Mona Salehi Ravesh1, Michael Puderbach2, Sebastian Ley3, Julia Ley-Zaporzhan3, Frank Risse1, Wilfried Schranz4, Wolfhard Semmler1, Frederik Bernd Laun1
1Department of Medical Physics in Radiology, German Cancer Research Center, Heidelberg, Germany; 2Department of Radiology, German Cancer Research Center, Heidelberg, Germany; 3Diagnostic and Interventional Radiology, University Hospital Heidelberg, Heidelberg, Germany; 4Nonlinear Physics Group, Faculty of Physics, University of Vienna, Vienna, Austria
Lung perfusion is a crucial prerequisite for effective gas exchange.

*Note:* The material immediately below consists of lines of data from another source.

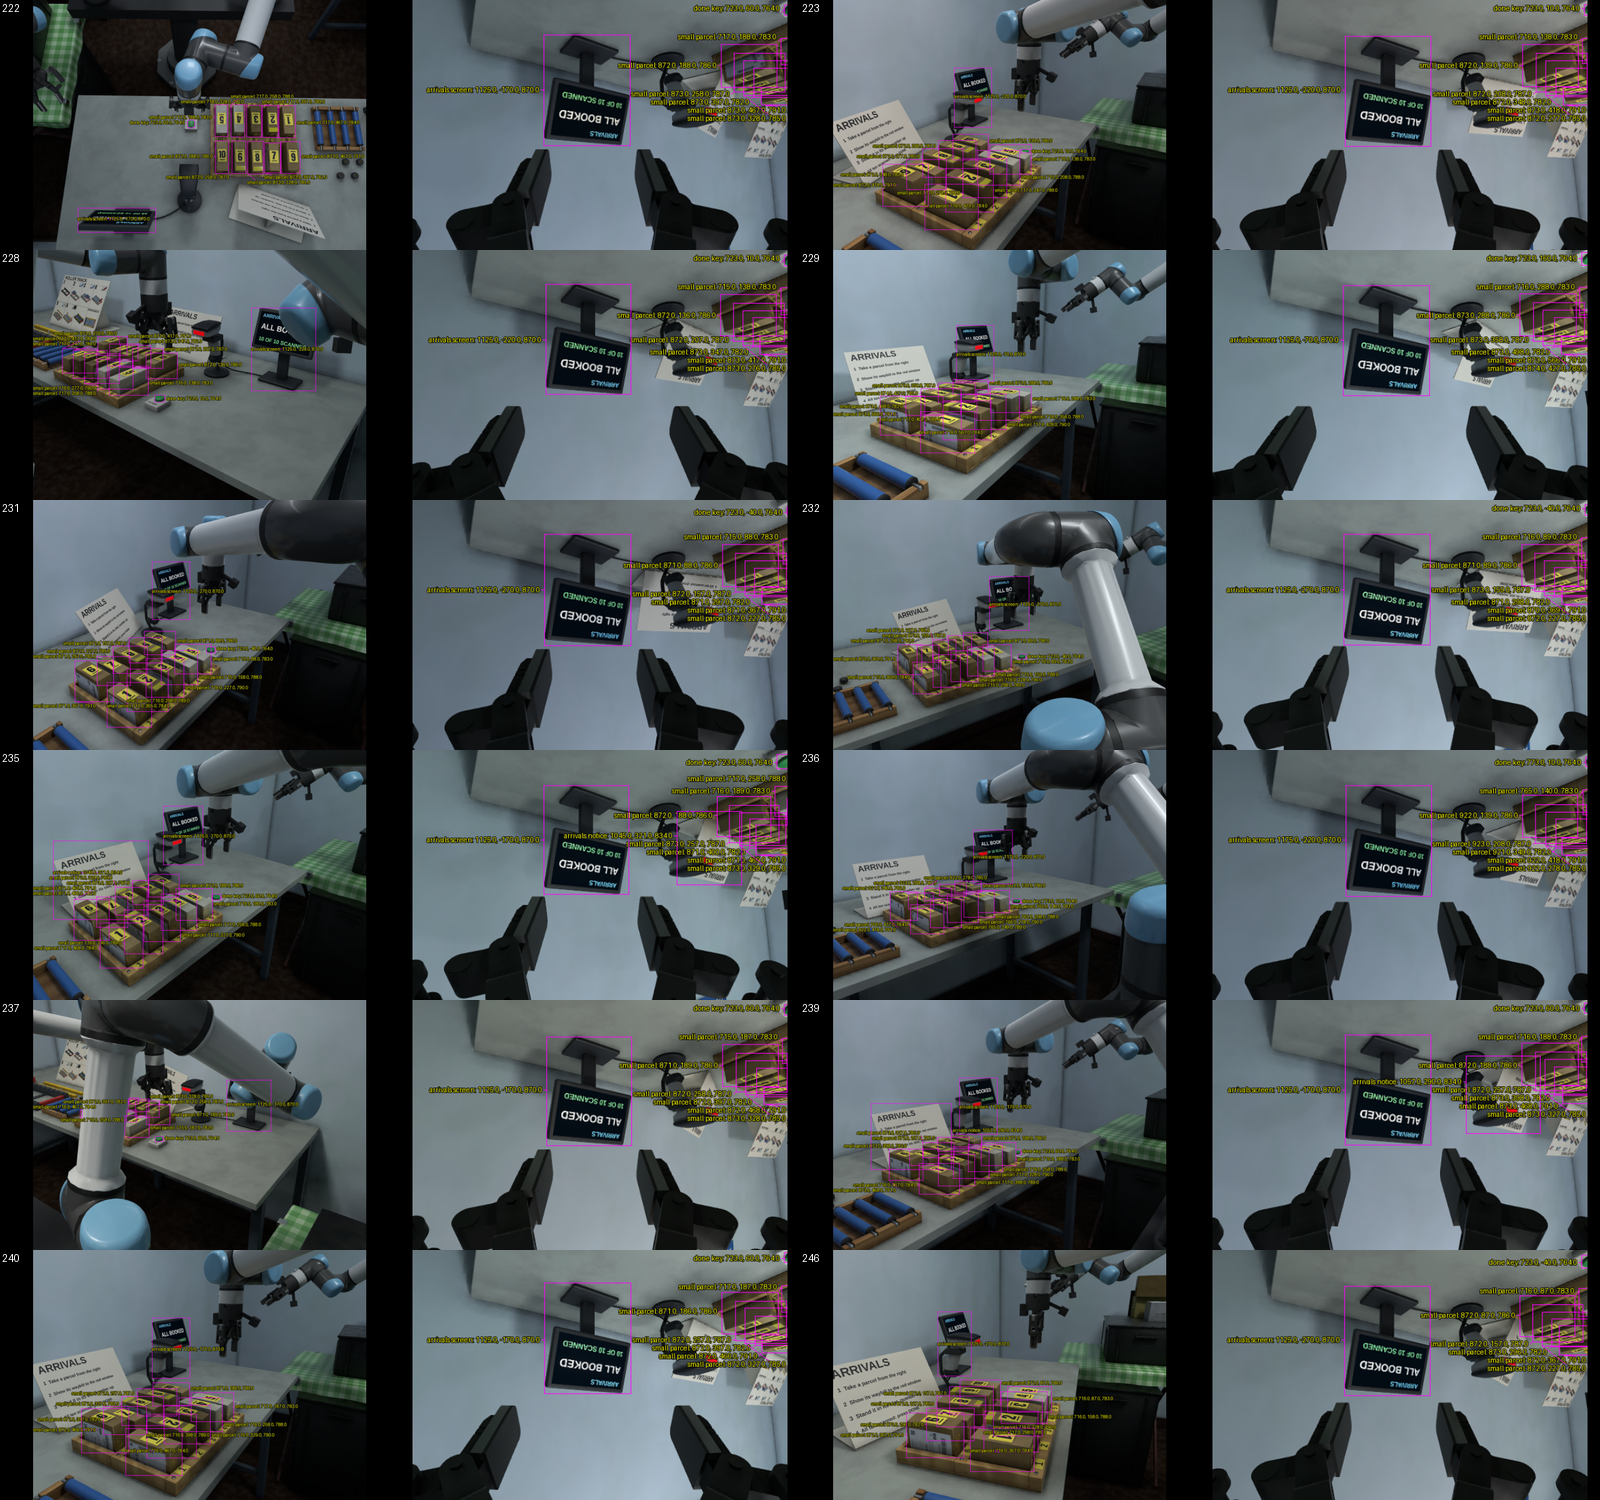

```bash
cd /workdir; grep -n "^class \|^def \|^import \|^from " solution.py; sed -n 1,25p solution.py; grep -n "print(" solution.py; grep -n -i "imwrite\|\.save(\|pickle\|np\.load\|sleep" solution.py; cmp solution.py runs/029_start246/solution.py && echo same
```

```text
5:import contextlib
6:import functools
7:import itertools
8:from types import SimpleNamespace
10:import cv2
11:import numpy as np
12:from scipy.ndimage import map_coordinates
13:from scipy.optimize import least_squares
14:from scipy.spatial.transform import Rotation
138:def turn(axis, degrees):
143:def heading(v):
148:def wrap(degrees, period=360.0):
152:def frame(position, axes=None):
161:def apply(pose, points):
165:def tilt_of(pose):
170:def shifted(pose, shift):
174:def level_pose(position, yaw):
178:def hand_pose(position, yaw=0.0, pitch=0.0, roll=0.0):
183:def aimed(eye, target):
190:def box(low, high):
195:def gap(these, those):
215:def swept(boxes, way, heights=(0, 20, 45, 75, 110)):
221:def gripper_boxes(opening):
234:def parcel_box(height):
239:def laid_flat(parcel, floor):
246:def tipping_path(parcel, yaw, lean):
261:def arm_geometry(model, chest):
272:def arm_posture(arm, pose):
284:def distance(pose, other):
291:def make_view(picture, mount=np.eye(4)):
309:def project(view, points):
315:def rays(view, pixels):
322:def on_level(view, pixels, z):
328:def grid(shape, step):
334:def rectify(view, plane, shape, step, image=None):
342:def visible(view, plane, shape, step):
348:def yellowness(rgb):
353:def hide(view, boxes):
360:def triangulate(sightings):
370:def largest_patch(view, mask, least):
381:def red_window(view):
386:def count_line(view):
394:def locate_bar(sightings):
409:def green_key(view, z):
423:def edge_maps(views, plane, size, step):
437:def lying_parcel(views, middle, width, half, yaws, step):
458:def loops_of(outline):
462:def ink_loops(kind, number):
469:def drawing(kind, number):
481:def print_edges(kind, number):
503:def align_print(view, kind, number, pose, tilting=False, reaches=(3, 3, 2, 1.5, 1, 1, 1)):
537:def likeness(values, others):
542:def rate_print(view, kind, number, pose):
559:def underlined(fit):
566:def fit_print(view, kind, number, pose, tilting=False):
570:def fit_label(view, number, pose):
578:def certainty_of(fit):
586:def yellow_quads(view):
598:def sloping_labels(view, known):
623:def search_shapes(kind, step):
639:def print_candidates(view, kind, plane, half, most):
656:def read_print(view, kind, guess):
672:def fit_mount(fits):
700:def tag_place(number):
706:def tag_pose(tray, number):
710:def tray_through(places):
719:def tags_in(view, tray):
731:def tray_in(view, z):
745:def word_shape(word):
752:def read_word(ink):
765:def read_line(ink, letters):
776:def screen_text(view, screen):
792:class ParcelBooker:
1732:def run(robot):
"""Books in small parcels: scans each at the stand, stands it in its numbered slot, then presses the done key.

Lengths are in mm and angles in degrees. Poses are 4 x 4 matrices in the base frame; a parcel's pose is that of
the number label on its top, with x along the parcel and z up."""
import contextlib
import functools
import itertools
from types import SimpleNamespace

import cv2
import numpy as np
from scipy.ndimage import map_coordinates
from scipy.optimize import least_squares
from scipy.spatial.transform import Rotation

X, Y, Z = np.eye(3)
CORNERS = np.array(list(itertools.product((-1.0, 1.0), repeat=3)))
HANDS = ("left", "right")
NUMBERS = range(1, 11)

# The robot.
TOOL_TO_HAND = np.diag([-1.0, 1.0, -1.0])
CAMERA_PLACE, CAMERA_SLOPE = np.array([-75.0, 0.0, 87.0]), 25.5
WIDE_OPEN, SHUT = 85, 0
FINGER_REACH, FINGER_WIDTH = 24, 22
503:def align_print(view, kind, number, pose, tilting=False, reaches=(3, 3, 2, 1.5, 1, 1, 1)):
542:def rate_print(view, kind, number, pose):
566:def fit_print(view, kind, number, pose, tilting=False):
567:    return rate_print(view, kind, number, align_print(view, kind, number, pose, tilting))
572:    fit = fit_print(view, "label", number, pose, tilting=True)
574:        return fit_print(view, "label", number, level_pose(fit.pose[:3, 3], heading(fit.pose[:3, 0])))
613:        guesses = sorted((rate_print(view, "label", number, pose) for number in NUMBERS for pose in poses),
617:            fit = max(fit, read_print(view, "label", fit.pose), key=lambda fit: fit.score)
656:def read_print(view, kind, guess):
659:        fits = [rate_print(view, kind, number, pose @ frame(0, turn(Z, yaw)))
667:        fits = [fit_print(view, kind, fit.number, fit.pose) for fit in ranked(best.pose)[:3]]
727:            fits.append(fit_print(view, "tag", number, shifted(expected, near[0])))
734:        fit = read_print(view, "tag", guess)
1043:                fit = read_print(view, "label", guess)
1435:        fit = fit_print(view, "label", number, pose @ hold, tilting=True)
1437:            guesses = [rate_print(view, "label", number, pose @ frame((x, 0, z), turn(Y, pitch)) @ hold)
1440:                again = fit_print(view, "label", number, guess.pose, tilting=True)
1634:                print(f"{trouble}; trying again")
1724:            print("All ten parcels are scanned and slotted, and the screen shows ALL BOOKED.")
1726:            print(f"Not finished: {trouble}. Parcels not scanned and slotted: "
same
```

An accurate quantification of pulmonary perfusion is therefore important for diagnostic considerations and treatment planning in various diseases of the lungs.The assessment of pulmonary perfusion by Dynamic Contrast-Enhanced Magnetic Resonance Imaging requires deconvolution of the arterial input function. In the presence of noise this is an ill-posed problem which leads to strongly oscillating, unphysical solutions when it is solved without regularization. In this study a novel method to quantify the pulmonary perfusion is used and compared to the singular value decomposition and L-curve criterion based on simulated and patient data.